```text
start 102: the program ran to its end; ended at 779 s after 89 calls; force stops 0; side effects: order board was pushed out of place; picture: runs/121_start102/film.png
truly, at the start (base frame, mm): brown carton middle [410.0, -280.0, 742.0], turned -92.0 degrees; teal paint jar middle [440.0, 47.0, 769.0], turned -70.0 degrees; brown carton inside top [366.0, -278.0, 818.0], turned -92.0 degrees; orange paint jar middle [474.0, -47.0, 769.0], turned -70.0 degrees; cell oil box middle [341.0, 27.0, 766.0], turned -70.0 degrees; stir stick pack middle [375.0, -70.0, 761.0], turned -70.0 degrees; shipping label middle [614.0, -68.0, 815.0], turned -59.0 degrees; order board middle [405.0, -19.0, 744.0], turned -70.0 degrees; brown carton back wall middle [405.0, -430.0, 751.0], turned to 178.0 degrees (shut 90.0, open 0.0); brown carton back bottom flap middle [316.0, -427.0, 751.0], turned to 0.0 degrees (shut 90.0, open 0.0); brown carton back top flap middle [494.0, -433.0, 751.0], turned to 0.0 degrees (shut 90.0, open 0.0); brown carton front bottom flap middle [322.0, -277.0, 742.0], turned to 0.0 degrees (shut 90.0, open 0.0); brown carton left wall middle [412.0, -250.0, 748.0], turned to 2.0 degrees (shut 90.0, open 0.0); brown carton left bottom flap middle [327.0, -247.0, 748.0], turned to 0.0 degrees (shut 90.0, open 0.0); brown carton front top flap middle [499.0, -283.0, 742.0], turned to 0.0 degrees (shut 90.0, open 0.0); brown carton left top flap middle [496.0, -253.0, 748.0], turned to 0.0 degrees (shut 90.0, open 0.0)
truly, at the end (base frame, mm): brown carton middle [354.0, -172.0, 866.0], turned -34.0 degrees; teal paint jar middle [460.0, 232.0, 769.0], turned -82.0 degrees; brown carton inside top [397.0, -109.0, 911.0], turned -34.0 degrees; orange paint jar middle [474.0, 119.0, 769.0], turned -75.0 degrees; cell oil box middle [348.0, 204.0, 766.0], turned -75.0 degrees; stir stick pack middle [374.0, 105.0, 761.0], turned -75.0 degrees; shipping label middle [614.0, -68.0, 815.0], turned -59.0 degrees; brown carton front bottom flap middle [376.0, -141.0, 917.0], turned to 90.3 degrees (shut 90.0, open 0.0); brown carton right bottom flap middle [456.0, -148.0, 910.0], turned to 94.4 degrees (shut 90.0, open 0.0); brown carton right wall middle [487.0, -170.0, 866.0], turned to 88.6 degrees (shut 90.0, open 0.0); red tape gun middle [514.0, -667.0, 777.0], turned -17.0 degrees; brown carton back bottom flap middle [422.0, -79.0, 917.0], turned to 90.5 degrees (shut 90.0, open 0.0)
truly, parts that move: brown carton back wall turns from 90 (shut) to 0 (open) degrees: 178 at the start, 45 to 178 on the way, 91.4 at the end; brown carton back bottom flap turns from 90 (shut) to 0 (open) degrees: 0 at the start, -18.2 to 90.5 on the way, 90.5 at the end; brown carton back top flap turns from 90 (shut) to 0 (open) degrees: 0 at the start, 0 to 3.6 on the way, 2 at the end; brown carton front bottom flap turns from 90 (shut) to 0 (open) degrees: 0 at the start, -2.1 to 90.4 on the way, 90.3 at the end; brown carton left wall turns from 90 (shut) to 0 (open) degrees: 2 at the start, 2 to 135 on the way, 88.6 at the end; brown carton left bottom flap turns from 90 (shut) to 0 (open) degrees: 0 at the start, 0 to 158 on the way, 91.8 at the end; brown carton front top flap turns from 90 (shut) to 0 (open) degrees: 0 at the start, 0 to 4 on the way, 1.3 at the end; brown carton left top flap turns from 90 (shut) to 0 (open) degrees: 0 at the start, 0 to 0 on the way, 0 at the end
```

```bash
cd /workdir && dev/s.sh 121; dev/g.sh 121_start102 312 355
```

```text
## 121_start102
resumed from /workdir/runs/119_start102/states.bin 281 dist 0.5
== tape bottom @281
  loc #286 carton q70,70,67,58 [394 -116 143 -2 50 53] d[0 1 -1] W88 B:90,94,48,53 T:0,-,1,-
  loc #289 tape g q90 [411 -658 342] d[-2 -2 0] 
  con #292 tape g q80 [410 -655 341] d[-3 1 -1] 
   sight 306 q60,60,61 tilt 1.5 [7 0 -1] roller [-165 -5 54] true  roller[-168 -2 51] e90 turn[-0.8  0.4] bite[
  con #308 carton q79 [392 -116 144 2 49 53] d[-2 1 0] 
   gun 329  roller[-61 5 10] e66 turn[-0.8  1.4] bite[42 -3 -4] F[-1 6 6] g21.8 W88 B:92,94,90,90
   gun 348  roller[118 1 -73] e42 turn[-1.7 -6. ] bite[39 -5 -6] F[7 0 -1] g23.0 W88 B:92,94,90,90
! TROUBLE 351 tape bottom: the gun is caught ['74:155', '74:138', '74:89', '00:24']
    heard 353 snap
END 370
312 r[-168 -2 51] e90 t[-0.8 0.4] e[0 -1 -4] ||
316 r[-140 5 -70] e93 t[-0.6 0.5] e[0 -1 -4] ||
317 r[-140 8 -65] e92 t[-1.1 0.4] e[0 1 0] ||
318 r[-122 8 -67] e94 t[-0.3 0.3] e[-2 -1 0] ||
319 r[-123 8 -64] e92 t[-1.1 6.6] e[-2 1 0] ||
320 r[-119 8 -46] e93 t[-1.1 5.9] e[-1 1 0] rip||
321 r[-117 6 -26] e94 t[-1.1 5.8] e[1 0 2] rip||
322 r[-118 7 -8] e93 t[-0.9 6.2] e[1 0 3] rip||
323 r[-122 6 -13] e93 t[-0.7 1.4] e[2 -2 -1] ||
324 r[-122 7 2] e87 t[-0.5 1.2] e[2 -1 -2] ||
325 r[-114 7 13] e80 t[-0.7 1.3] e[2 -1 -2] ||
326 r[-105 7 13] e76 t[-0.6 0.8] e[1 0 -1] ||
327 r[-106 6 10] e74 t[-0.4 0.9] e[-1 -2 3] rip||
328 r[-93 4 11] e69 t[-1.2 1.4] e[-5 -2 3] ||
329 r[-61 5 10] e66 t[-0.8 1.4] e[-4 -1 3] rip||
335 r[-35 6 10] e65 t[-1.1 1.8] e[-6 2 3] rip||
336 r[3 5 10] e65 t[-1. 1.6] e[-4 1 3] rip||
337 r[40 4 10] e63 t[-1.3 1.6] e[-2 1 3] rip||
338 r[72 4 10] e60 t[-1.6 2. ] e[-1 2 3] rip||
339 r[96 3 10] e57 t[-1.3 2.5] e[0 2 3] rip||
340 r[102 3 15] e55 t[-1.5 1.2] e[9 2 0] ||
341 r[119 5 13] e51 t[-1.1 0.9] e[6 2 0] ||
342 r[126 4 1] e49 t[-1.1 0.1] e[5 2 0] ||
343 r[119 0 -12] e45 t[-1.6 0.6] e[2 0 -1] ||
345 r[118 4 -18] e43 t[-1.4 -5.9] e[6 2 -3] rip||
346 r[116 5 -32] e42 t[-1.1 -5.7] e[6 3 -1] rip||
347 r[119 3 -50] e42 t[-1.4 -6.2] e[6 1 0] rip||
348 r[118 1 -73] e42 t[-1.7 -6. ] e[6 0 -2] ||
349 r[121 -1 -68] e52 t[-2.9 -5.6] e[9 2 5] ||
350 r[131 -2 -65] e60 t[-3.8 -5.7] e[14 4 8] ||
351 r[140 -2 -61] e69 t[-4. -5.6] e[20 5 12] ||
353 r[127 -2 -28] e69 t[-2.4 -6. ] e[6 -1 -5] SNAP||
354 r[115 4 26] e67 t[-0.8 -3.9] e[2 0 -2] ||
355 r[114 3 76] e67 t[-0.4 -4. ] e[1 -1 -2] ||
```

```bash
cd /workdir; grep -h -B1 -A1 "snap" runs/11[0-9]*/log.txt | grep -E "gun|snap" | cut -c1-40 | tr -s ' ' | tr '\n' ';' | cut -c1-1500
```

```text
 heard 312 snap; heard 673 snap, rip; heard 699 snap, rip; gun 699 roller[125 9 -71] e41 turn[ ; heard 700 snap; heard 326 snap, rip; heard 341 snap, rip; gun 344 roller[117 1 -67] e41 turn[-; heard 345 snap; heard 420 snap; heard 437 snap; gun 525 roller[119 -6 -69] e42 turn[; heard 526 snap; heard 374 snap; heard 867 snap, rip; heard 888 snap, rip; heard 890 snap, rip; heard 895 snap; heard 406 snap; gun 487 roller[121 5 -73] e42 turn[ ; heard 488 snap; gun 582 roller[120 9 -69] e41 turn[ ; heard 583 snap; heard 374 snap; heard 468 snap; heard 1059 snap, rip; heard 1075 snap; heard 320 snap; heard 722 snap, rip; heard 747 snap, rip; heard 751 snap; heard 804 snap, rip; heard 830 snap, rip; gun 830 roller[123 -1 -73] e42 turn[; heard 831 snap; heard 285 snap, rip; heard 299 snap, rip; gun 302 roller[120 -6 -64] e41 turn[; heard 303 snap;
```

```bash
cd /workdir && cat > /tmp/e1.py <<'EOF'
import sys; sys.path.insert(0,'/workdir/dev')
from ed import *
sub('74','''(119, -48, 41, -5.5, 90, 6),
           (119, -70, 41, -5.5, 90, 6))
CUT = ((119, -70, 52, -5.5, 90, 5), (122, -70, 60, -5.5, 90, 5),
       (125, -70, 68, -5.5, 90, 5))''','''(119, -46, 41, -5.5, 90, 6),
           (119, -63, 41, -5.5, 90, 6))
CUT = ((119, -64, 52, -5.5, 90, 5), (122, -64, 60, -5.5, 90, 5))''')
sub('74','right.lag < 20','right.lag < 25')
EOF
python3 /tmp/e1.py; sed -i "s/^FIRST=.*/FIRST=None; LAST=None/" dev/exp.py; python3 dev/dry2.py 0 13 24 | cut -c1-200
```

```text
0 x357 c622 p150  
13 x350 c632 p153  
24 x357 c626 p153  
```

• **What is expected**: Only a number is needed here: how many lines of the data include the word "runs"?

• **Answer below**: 3